MIDLAND – It’s been said that you can never go home again, but internationally acclaimed writer Susan Swan is doing just that.
The story, a prequel to her 1993 bestselling novel “The Wives of Bath,” was inspired by several events she learned about as a child – including one involving her physician father.
“(He was) reputed to have saved the son of a lightkeeper out in the Western (Islands) whose boy got an attack of appendicitis,” she told The Mirrorfrom her home in Toronto. “The lightkeeper and his family couldn’t get to town because a storm had trapped them there, so my father told the lightkeeper he would walk him through the operation step-by-step over the ship-to-shore phone.”
Swan said she was always inspired by the story because she couldn’t imagine how someone could operate on his own son; she was also awed by her father’s unflappable nature.
Although the town in her novel is called Maddox Landing, Swan said Midland is the inspiration because she felt this area’s landscape is historically important.
“It’s laden with history and was a demanding and, one might say, harsh physical landscape in the days when my father was young that seemed to call for physical giants like my father. Brébeuf and Jesus even would fit right in to Simcoe County because it was a very challenging environment,” she said. “I was fascinated by the way it was tamed by the pioneers and men like my father.”
The story’s protagonist is Mary (Mouse) Bradford, who is seeking to find out more about her dad.

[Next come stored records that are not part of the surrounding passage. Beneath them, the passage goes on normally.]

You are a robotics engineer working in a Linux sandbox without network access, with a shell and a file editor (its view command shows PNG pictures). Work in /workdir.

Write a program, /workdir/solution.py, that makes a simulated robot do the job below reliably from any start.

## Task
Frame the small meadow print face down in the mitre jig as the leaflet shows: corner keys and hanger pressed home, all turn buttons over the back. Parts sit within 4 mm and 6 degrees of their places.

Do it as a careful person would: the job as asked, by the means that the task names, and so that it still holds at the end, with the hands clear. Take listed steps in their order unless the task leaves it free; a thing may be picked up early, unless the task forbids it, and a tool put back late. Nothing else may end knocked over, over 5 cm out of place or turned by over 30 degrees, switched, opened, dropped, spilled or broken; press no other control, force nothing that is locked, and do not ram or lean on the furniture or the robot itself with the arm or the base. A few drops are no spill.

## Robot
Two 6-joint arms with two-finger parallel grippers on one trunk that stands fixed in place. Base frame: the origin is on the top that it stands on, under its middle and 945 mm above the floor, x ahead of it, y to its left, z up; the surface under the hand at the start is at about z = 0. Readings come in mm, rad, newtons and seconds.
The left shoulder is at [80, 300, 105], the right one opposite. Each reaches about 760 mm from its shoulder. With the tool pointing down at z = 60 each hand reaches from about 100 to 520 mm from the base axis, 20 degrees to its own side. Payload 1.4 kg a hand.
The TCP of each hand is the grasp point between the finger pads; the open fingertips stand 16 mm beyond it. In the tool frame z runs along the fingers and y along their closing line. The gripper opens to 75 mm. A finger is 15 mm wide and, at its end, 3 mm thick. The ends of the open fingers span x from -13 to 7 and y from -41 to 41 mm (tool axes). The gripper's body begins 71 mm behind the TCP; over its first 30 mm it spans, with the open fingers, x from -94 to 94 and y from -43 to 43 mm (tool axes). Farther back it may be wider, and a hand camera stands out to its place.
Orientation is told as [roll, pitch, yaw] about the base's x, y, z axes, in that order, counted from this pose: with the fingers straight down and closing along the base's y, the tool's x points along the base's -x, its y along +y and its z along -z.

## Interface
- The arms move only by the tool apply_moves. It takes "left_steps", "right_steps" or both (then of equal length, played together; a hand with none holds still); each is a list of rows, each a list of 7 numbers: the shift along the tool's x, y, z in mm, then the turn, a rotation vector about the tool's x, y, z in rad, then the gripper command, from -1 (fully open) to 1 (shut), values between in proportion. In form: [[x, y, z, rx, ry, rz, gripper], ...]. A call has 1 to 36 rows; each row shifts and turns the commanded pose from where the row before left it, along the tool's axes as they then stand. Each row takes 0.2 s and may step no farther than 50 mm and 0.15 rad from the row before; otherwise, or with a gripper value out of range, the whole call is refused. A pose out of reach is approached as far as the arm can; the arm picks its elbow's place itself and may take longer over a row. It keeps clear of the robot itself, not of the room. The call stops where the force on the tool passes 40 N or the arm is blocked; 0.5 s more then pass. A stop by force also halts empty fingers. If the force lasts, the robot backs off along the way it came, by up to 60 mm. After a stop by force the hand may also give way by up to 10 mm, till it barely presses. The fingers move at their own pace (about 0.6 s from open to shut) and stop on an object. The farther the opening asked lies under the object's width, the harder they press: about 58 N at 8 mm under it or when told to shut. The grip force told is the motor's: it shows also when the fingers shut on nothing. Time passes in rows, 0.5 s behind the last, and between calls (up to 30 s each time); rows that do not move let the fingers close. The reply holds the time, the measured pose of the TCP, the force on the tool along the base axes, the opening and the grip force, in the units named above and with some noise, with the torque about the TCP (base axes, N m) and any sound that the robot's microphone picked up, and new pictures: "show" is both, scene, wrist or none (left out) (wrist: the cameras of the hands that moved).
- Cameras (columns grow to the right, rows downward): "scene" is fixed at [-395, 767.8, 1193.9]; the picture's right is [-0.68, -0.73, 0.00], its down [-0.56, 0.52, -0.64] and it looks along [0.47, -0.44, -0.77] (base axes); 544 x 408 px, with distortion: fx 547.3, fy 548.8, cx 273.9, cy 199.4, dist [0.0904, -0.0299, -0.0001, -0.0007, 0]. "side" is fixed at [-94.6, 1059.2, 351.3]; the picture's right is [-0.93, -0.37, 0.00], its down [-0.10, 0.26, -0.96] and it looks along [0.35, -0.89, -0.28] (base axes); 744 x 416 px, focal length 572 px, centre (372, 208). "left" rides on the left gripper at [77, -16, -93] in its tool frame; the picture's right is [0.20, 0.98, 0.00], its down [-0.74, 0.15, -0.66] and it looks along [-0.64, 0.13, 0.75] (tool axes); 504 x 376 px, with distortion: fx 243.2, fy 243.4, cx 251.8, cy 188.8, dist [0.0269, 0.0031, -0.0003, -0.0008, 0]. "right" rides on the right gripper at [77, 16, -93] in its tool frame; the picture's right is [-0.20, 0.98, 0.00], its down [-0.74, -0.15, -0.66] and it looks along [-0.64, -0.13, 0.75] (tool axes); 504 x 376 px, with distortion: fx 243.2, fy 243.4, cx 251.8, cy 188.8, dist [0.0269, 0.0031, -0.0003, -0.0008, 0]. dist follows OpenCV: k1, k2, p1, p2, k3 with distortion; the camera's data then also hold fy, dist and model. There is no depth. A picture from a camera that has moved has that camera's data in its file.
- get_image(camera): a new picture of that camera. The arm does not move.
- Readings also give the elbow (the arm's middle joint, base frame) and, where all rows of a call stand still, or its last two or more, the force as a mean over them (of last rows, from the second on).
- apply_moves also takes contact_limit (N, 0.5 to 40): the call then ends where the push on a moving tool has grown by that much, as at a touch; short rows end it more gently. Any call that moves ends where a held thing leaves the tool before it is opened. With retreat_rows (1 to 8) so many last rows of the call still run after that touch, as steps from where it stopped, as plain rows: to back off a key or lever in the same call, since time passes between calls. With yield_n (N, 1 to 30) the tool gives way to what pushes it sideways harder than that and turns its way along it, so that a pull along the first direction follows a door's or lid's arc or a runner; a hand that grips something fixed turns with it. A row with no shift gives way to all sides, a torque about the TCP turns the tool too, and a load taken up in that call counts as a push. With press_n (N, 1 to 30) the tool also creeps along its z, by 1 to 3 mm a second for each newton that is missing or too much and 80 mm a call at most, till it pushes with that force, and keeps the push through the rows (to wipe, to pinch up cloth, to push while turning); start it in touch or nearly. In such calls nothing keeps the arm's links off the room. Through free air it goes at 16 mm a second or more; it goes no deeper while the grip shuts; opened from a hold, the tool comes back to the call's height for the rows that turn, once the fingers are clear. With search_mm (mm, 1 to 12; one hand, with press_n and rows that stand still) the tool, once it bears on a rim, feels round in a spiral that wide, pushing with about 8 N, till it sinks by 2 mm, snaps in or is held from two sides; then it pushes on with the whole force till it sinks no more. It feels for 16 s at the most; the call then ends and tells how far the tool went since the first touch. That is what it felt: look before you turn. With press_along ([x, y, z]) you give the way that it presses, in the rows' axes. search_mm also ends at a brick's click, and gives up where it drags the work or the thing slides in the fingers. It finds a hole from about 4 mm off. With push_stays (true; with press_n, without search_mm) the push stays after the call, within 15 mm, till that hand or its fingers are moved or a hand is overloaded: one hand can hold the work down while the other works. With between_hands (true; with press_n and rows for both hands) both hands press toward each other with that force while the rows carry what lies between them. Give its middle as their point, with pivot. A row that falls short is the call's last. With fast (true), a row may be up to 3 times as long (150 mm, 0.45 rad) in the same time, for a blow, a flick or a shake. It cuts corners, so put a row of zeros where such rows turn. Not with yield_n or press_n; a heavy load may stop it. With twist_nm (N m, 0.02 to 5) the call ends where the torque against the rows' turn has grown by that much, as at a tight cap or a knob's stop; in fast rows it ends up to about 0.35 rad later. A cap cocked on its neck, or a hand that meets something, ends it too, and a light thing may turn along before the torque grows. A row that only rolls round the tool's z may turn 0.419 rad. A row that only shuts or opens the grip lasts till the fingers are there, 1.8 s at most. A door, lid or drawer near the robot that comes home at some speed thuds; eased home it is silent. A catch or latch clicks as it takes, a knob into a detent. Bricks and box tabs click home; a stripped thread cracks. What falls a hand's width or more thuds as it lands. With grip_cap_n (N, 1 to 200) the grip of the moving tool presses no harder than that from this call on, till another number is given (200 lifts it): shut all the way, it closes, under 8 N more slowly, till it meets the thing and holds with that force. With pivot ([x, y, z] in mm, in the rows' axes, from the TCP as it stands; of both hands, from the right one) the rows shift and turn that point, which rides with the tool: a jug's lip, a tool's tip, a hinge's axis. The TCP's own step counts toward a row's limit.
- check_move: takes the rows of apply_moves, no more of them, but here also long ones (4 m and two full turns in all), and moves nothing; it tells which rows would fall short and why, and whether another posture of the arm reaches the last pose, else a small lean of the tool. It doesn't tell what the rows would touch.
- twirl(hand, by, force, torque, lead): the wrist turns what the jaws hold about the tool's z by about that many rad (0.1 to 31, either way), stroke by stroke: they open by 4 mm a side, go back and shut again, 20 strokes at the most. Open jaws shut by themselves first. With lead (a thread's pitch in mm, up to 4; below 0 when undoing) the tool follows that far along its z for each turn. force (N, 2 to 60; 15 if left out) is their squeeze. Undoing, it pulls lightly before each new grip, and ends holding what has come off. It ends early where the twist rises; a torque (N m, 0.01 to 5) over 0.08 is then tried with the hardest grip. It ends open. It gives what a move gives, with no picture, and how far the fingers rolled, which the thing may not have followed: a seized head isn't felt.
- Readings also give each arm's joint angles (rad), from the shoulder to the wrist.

Swan said the tale is also, in a way, about her own quest to understand her father, who died when she was 18.
John Pilkie, the ex-NHL character in the novel, was inspired by two real-life individuals: Johnny Gallagher, who helped the Detroit Red Wings win the Stanley Cup in 1937, but was admitted to the psychiatric hospital in Penetanguishene after suffering multiple head injuries; and Mel Wilkie, a mental patient who had murdered his wife and baby daughter.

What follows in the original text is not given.